Supaya kamu berbahagia dan panjang umurmu di bumi (Efesus 6: 3)

 

Saat papi saya sudah lumpuh (akibat Stroke dan Parkinson) sekian
tahun, beliau tetap berdoa ingin melihat cucu sulungnya/ putra saya
menjadi sarjana. Walaupun terharu, namun dalam hati saya kasihan pada
mami dan kakak yang merawat setiap hari. Akhirnya beliau wafat di usia 80
dan tidak sempat menyaksikan wisuda anak kami. Meskipun kondisi sulit,
ayah termasuk berusia panjang, sebab ayahnya meninggal di usia 62 tahun
saat ayah berusia 35 hari. Kakek-kakek buyutnya berusia 53-70 an tahun saja,
dan tertua leluhurnya yang ke 15, seorang wali usianya 100 tahun lebih.

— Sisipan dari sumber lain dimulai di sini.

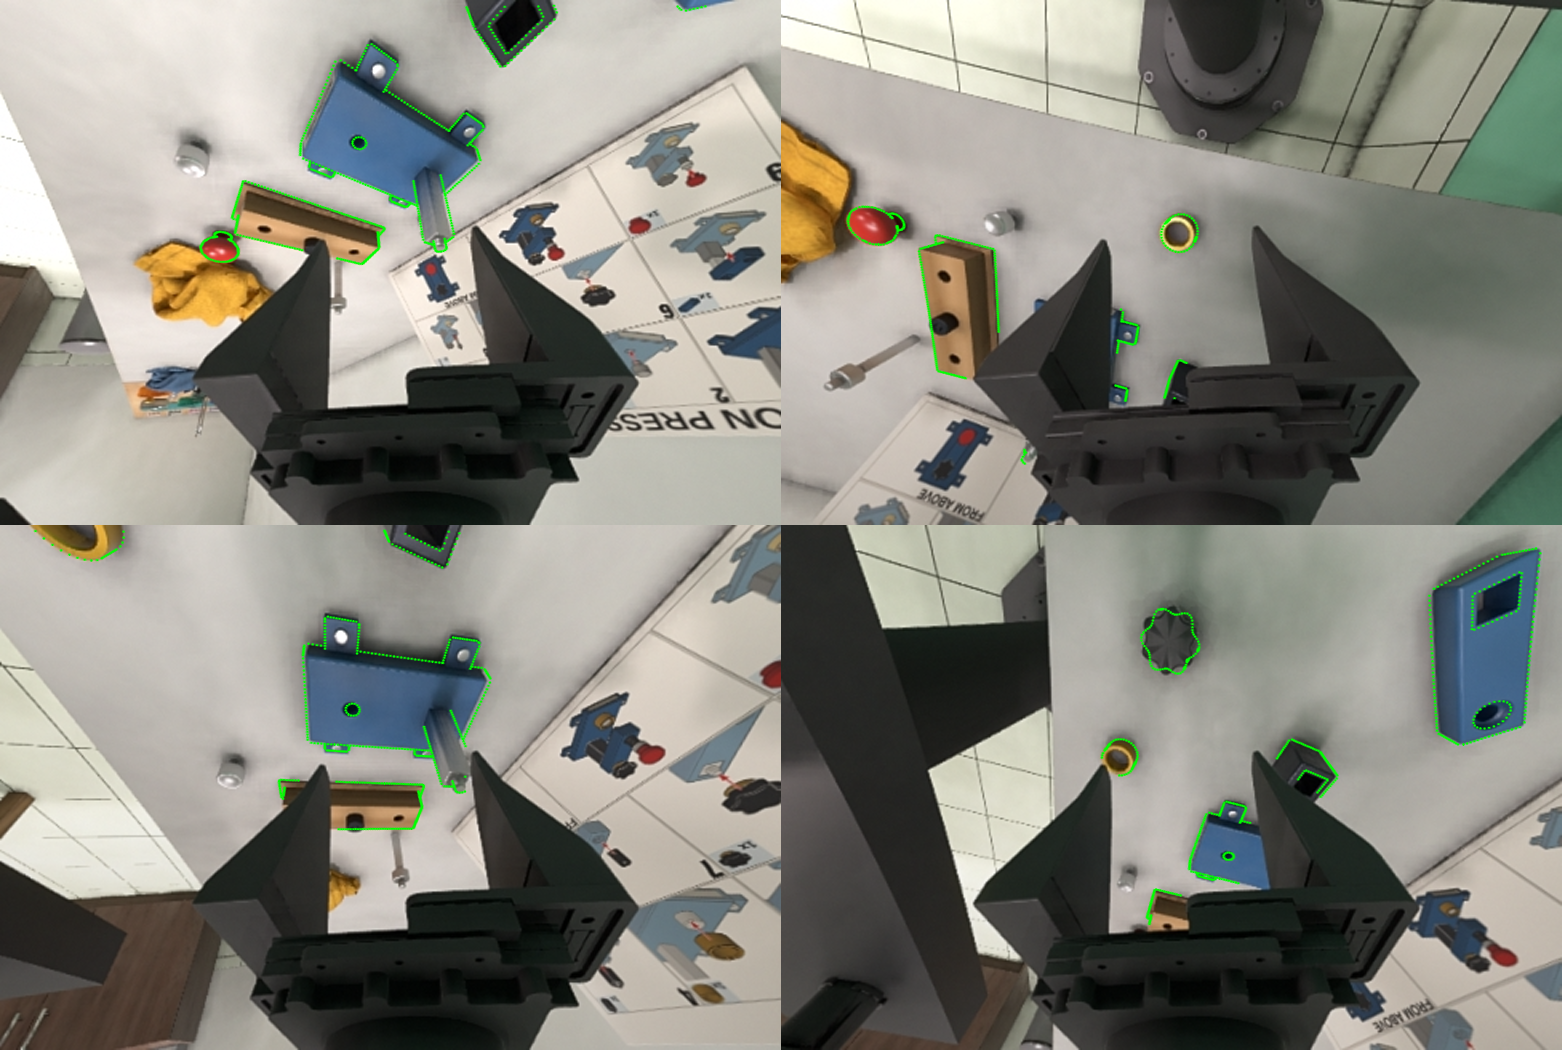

Umur manusia di awal kitab Kejadian umumnya ratusan tahun dan itu
wajar sebab kondisi bumi lebih kondusif apalagi mendukung hanya beberapa
orang saja. Pasca air bah mulai ada penurunan, dan di masa Daud, dicatat
doa Musa yang menyebut masa hidup 70 tahun dan jika kuat 80 tahun (Mzm
90: 10). Dimasa PB nominal usia tidak disinggung spesifik, misalnya imam
Zakharia dan nabi Hana yang disebut lanjut usia.

Ayat diatas berada dalam konteks hubungan orang tua dan anak, namun
ada indikasi penting yaitu dua variabel yang disebut berurutan, pertama
kamu berbahagia dan kedua panjang umurmu. Dari frasa ini kita melihat sisi
personal seorang anak yang mematuhi (salah satu) perintah Allah untuk
menghormati orang tua adalah agar hidupnya bahagia dan umurnya panjang.
Kebahagiaan hidup adalah kondisi dan situasi yang normatif nyaman dan
produktif. Sementara panjang umur (rentang waktu, kata keterangan)
sebagai variabel kedua adalah faktor ikutan sebab bukan setara dengan
variabel pertama (kata sifat). Hal ini mengindikasikan bahwa PB makin
spesifik menyoroti fungsionalisasi masa kehidupan bukan nominalisasi
kuantitatif umur. Kualitas dan kebermaknaan hidup menjadi lebih utama dan
bukan semata jumlah usia yang banyak. Ini tentunya juga harus menjadi
konsentrasi kita. Artinya seberapa kita secara normatif tetap bermakna
secara signifikan bagi keluarga, masyarakat, dan gereja tentunya. Kualitas
hidup yang memberkati sesama, tentu berkontribusi membawa pada titik
netral pada iman Kristen bagi sesama. Seterusnya keterbukaan pada Yesus
bisa bertumbuh dan kita bisa bersaksi dengan lebih mudah. (WDj)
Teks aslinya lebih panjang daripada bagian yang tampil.